Operação na Baixada Fluminense prende quatro em flagrante

Polícia Civil fecha fábrica ilegal de bebidas em São João de Meriti e alerta para riscos à saúde no pré-Carnaval. #Linkezine 🚨

 

À medida que o Carnaval se aproxima e o consumo de bebidas cresce nas ruas, bares e festas, um alerta silencioso ganha forma nos bastidores da segurança pública. Na manhã desta terça-feira (3), a Polícia Civil do Rio de Janeiro estourou uma fábrica clandestina de bebidas destiladas em São João de Meriti, na Baixada Fluminense, revelando um esquema que operava longe dos olhos do consumidor — mas com impacto direto na saúde pública.

A ação foi conduzida por agentes da Delegacia de Repressão aos Crimes Contra a Propriedade Imaterial (DRCPIM), que, após diligências no bairro Vila São João, localizaram o imóvel funcionando a pleno vapor.
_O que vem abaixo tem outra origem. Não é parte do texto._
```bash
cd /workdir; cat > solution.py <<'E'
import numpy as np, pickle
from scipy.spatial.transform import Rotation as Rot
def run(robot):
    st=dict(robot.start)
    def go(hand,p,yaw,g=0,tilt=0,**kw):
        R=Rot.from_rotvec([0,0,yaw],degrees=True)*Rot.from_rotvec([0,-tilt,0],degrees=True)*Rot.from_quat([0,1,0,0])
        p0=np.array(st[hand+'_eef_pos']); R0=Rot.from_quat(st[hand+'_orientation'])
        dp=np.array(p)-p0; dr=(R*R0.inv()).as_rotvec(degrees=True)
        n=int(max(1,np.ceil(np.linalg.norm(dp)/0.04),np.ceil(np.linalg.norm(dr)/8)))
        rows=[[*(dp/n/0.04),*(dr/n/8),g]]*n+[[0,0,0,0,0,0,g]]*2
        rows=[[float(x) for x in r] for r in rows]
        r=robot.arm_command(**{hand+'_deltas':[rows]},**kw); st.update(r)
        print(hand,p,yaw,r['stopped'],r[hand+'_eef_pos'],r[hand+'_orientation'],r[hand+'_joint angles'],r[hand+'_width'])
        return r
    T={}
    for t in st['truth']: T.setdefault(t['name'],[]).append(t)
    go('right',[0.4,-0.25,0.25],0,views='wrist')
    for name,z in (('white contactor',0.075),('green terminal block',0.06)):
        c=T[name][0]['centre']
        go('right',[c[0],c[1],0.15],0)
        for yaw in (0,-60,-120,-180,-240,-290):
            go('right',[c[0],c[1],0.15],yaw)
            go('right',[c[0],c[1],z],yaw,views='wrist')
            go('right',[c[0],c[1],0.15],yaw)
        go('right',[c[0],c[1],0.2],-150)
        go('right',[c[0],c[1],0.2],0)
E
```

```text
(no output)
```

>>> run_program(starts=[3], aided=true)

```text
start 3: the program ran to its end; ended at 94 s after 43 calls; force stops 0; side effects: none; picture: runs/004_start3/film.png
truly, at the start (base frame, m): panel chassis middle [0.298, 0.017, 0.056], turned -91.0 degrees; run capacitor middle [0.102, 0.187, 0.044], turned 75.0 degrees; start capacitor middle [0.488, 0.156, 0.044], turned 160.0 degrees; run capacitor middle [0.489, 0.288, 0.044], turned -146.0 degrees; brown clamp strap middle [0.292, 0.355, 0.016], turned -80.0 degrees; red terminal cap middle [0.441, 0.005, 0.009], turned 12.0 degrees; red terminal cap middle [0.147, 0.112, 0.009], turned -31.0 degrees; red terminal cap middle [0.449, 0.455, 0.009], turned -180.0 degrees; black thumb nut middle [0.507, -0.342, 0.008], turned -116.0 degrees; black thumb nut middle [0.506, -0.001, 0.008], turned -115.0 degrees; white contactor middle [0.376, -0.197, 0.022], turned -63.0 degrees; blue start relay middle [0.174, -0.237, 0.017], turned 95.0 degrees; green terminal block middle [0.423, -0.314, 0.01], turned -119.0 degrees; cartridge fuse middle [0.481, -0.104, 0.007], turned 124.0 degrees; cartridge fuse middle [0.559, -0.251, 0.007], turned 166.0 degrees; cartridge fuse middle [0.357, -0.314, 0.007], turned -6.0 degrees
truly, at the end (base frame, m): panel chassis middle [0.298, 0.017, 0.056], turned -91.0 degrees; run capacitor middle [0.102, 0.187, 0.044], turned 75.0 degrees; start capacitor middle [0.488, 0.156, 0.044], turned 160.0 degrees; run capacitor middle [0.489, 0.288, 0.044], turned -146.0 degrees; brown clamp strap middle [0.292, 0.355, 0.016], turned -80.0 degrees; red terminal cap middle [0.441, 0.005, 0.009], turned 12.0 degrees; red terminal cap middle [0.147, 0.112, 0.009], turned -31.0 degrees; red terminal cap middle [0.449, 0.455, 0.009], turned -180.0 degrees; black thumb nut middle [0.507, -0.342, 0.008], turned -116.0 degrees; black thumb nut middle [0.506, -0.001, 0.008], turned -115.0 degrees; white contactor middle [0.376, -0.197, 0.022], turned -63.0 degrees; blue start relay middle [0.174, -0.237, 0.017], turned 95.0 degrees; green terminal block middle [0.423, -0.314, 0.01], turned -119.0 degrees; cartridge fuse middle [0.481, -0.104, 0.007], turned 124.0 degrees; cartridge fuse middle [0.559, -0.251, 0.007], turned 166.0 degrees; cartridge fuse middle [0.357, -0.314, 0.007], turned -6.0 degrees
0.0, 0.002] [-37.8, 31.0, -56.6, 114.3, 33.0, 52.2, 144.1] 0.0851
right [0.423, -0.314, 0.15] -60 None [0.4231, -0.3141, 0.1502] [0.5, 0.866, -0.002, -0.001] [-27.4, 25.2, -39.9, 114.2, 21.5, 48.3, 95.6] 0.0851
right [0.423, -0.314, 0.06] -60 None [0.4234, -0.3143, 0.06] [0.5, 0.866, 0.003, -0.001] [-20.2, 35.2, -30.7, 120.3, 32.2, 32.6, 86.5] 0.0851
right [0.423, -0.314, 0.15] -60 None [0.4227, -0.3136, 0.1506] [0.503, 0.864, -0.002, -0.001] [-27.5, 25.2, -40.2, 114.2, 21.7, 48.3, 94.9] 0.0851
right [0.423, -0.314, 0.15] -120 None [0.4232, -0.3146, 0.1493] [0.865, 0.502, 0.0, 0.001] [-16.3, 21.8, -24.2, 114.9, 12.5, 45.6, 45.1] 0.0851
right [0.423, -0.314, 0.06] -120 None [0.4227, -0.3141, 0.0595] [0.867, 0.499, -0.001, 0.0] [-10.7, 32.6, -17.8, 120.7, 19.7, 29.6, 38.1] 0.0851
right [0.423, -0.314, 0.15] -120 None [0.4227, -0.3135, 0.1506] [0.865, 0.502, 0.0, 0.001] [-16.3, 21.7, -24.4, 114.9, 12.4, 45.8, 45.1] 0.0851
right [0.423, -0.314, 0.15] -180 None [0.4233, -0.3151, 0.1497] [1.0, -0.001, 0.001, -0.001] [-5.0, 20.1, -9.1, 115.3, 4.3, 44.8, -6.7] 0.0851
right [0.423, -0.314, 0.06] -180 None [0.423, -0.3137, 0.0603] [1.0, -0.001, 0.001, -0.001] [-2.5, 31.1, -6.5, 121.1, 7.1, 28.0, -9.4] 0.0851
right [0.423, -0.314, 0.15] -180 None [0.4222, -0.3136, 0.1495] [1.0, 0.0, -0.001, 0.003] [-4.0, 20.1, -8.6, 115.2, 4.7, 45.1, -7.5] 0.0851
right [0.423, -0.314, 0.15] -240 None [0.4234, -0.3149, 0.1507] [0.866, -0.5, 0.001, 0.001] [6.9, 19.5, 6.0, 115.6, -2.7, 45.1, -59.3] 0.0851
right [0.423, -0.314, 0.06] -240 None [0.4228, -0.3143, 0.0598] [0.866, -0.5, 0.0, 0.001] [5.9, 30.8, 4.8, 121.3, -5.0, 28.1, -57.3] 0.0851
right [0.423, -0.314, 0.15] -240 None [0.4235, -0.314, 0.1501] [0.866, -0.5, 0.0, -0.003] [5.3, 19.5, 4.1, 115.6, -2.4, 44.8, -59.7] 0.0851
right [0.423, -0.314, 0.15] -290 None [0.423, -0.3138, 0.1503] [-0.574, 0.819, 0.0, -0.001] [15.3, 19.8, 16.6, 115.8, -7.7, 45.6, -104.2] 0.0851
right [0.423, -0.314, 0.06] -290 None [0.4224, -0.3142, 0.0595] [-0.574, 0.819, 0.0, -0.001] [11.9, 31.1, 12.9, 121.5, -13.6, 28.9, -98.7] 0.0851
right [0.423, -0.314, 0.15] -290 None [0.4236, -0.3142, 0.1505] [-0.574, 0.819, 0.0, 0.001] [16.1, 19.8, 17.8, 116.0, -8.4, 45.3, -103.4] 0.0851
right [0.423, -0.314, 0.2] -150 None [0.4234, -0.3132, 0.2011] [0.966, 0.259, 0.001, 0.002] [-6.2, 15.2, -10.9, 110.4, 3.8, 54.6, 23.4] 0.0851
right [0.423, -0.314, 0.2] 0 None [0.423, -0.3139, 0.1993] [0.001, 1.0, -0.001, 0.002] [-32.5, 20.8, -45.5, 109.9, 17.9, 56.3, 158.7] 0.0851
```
O que encontraram ali foi um retrato cru da ilegalidade: centenas de garrafas prontas para distribuição, líquidos de procedência desconhecida e um arsenal de equipamentos usados para simular a legalidade do produto final.

Máquinas de envase, lacres, tampas, selos e rótulos falsificados compunham a engrenagem do esquema, responsável por colocar no mercado bebidas adulteradas, disfarçadas de marcas conhecidas. Tudo isso em um ambiente descrito pelos policiais como totalmente insalubre, sem qualquer condição mínima de higiene ou controle sanitário.

Quatro pessoas foram presas em flagrante no local e vão responder pelo crime de falsificação, corrupção, adulteração ou alteração de substância ou produto alimentício. Trata-se de uma infração grave, que ultrapassa o campo econômico e atinge diretamente a integridade física dos consumidores, expostos a substâncias potencialmente tóxicas.

A operação integra um esforço permanente da Polícia Civil para combater a produção e a comercialização de bebidas irregulares, trabalho que se intensifica no período pré-carnavalesco. Com a alta demanda típica da época, organizações criminosas veem uma oportunidade de lucro rápido, explorando brechas e colocando em circulação produtos que podem causar intoxicações severas e até mortes.

Ao retirar essas mercadorias do mercado, a polícia não apenas enfraquece a atuação desses grupos, mas também atua de forma preventiva, protegendo a população em um momento de grande circulação de pessoas e consumo elevado. A ação em São João de Meriti funciona, portanto, como um recado duplo: para quem produz ilegalmente, de que o cerco está ativo; para o consumidor, de que a atenção deve ser redobrada.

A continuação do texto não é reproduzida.